Vidal also found that PQA misrepresented an “exclusive engagement” with a witness, Dr. Adit Singh, who was involved in another IPR petition against VLSI from OpenSky. She wrote in the decision dismissing PQA from the IPR that, “though the behavior here may not be as egregious as that of OpenSky… I find that PQA’s behavior, nonetheless, amounts to an abuse of process.”

‘Off the Rails’

In its petition for a writ of mandamus, PQA claims that Vidal “unlawfully sanctioned PQA with dismissal” and prohibited the Board from issuing its Final Written Decision (FWD), which is due January 27, 2023. PQA is asking the CAFC to vacate the sanctions imposed by Vidal, vacate the stay order and to direct the Board “to comply with statutory and regulatory requirements.” Alternatively, it asks the court to vacate the Sanctions Decision and underlying orders and then direct the Board to issue the FWD “because further agency consideration is futile.”

The petition calls the IPR proceeding at issue “off the rails.” It characterizes Vidal’s actions as “ultra vires” and explains that mandamus relief is PQA’s only option because “as a dismissed party and because PQA has not been sued by VLSI, PQA may not be able to appeal.”

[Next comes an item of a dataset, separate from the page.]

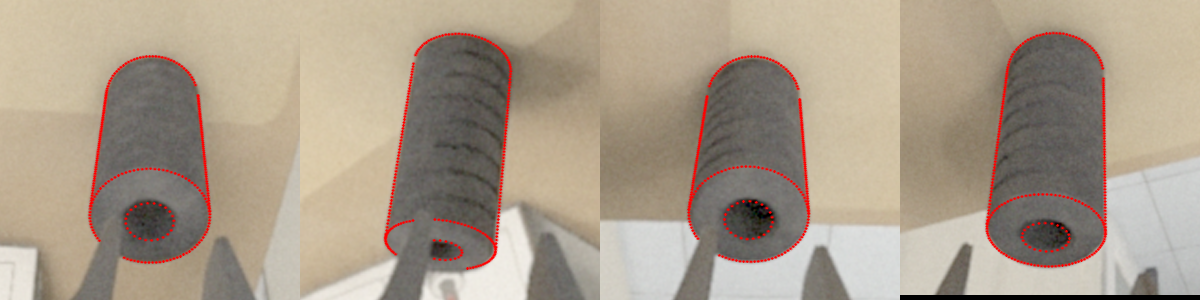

Vidal announced in June of 2022 that she would sua sponte review the Institution Decisions in both  OpenSky Industries, LLC v. VLSI Technology LLC, IPR2021-01064 and Patent Quality Assurance, LLC v. VLSI Technology LLCIPR2021-01229 because they “[raise] novel issues of law and policy, as well as issues of particular importance to the Office and the patent community.” She then requested amicus briefing in the cases in July.

Both PQA and OpenSky were incorporated after Intel was found to have infringed VLSI’s patents in district court and have no discernable business operations beyond challenging VLSI’s patent claims. The two entities’ petitions were also nearly identical to inter partes review (IPR) petitions previously filed by Intel that had been rejected by the USPTO. Intel has now been joined as a party to both Director Review proceedings.

Vidal in December ruled that OpenSky’s IPR, with Intel in the role of lead petitioner after OpenSky was sanctioned in October, was “compelling and meritorious.” However, Vidal also in December fully dismissed OpenSky from the case “to ensure that OpenSky does not benefit from its abuse of the IPR process.”


PQA’s mandamus petition attempts to distinguish PQA from OpenSky explaining that, while OpenSky clearly engaged in a number of sanctionable activities, “PQA did none of those things.” Instead, PQA took all the standard steps required of an IPR petitioner without any kind of payment from VLSI or Intel, the petition says.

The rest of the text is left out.